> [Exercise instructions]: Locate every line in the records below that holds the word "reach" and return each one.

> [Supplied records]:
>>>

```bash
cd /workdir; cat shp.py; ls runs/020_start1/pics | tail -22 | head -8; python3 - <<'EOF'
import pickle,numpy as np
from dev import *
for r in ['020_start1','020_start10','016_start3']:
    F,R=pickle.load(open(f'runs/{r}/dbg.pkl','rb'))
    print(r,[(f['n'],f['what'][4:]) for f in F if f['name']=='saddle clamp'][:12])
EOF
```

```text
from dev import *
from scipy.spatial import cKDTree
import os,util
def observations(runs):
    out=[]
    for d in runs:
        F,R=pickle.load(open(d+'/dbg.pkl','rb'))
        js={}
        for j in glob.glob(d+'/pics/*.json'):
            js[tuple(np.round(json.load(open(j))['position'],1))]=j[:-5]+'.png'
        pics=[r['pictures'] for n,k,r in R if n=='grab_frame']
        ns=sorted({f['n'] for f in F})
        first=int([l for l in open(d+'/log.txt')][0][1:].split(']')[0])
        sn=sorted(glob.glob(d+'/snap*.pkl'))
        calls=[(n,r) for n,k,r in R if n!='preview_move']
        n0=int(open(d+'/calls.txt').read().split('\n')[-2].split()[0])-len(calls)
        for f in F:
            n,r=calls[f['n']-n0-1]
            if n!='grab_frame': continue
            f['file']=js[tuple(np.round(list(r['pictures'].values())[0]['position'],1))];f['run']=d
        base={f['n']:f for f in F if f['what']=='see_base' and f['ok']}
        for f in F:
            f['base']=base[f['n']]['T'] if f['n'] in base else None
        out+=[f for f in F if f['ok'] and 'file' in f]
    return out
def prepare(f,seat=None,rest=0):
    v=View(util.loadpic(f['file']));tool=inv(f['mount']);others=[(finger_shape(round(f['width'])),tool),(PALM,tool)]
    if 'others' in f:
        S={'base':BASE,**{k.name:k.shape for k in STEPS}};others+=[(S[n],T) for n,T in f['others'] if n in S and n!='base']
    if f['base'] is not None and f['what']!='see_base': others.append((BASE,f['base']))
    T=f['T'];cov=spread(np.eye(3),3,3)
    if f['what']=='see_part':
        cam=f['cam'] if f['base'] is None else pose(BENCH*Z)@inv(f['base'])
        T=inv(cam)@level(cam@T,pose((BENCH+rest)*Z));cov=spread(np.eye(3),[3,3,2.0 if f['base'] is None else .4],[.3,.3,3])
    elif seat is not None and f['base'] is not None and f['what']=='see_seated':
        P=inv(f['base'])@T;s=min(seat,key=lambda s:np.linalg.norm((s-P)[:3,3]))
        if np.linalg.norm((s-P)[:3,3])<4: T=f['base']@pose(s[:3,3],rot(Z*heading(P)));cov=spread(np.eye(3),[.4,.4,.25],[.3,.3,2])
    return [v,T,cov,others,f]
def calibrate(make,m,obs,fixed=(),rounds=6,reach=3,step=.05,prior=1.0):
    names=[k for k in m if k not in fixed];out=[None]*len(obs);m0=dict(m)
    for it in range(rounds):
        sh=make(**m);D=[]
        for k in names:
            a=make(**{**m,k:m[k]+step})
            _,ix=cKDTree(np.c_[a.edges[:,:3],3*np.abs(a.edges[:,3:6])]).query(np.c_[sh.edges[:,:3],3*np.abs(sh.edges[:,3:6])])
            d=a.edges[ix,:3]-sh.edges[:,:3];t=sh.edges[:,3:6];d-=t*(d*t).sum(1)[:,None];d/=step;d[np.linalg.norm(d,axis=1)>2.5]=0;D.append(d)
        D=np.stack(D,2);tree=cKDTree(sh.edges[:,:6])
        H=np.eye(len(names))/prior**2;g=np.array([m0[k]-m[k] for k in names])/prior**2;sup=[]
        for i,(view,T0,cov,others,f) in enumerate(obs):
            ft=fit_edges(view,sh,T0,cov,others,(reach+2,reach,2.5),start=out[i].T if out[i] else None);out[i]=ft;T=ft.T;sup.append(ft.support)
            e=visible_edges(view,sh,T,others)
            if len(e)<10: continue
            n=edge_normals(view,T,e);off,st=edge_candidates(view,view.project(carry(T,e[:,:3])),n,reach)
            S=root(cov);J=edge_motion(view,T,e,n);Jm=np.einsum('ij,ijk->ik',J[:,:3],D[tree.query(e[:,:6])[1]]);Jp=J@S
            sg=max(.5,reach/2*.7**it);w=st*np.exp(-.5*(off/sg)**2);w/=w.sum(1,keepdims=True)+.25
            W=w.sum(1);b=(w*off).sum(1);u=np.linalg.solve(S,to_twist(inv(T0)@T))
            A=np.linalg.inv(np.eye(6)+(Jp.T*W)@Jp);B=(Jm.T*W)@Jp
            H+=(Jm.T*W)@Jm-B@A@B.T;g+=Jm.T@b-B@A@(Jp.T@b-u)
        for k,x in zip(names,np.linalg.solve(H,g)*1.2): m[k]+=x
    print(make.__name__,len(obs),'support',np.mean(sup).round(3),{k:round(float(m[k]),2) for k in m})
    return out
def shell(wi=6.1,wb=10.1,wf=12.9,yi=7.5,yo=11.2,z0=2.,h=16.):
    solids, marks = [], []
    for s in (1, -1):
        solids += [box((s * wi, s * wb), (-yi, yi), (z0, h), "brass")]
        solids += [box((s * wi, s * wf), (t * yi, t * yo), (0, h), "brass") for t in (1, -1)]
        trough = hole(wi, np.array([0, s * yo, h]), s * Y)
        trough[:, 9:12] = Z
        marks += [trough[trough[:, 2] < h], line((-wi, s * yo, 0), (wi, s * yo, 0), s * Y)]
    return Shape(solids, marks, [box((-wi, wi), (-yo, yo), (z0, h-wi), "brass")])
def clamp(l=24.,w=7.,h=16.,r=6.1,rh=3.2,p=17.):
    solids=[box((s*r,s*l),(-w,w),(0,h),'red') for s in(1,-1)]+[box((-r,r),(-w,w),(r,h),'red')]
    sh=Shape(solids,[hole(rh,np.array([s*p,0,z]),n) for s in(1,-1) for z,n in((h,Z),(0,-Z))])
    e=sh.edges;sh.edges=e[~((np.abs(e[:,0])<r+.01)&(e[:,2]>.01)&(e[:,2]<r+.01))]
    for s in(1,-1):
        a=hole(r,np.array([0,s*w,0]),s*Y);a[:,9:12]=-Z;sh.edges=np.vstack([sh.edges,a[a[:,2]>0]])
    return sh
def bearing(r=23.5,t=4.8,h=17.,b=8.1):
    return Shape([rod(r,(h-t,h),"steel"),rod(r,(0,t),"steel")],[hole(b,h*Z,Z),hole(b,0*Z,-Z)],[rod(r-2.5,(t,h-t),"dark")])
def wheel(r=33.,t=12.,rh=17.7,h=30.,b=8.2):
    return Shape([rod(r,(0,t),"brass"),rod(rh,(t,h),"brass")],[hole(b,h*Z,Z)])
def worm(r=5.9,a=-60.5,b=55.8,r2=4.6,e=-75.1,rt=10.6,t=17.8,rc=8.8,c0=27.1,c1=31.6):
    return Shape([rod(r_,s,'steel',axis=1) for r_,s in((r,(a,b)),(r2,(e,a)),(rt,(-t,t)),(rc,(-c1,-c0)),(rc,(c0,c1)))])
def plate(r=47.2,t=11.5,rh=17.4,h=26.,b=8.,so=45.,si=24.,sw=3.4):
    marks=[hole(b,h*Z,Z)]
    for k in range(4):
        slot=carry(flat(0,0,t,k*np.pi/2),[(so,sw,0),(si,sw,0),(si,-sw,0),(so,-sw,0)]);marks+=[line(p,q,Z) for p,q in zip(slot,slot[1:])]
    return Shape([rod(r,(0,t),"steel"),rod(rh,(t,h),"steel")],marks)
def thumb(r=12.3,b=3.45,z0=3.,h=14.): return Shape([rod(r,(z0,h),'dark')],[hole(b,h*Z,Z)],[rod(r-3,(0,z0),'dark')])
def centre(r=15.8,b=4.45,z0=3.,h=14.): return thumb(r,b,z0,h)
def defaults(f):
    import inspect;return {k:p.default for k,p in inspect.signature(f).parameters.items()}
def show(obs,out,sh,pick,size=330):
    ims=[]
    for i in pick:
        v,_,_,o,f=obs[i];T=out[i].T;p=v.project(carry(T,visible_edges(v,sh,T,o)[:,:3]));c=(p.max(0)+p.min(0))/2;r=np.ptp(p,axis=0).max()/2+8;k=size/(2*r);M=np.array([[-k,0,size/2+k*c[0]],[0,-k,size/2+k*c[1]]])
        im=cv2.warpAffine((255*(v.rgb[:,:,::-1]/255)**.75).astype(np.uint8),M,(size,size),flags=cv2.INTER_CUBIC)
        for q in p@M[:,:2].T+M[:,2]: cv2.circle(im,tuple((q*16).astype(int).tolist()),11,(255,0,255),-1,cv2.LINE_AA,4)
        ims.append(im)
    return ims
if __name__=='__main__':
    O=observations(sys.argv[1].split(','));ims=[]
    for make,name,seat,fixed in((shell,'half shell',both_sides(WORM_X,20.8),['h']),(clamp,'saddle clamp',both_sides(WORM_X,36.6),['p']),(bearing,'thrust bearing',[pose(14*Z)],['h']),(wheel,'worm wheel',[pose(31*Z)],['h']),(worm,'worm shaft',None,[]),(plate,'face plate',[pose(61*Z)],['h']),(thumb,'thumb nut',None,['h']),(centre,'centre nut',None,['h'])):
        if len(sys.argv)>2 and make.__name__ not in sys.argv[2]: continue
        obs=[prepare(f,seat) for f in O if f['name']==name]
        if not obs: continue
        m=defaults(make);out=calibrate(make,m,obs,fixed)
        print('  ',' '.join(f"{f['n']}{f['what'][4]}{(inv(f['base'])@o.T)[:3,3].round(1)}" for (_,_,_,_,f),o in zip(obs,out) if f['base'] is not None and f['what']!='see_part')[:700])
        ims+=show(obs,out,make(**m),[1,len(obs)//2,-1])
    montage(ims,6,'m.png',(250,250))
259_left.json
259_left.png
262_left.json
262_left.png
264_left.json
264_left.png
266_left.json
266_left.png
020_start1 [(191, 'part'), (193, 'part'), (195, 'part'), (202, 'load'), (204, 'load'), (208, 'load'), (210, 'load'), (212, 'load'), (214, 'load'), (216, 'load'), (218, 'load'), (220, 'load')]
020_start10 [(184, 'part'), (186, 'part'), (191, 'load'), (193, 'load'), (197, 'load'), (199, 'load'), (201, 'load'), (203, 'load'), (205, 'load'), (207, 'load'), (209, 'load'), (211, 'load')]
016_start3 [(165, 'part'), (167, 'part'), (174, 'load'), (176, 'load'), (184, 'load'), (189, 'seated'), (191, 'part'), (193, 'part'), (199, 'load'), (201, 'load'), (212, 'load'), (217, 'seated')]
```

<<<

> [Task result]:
def calibrate(make,m,obs,fixed=(),rounds=6,reach=3,step=.05,prior=1.0):
            ft=fit_edges(view,sh,T0,cov,others,(reach+2,reach,2.5),start=out[i].T if out[i] else None);out[i]=ft;T=ft.T;sup.append(ft.support)
            n=edge_normals(view,T,e);off,st=edge_candidates(view,view.project(carry(T,e[:,:3])),n,reach)
            sg=max(.5,reach/2*.7**it);w=st*np.exp(-.5*(off/sg)**2);w/=w.sum(1,keepdims=True)+.25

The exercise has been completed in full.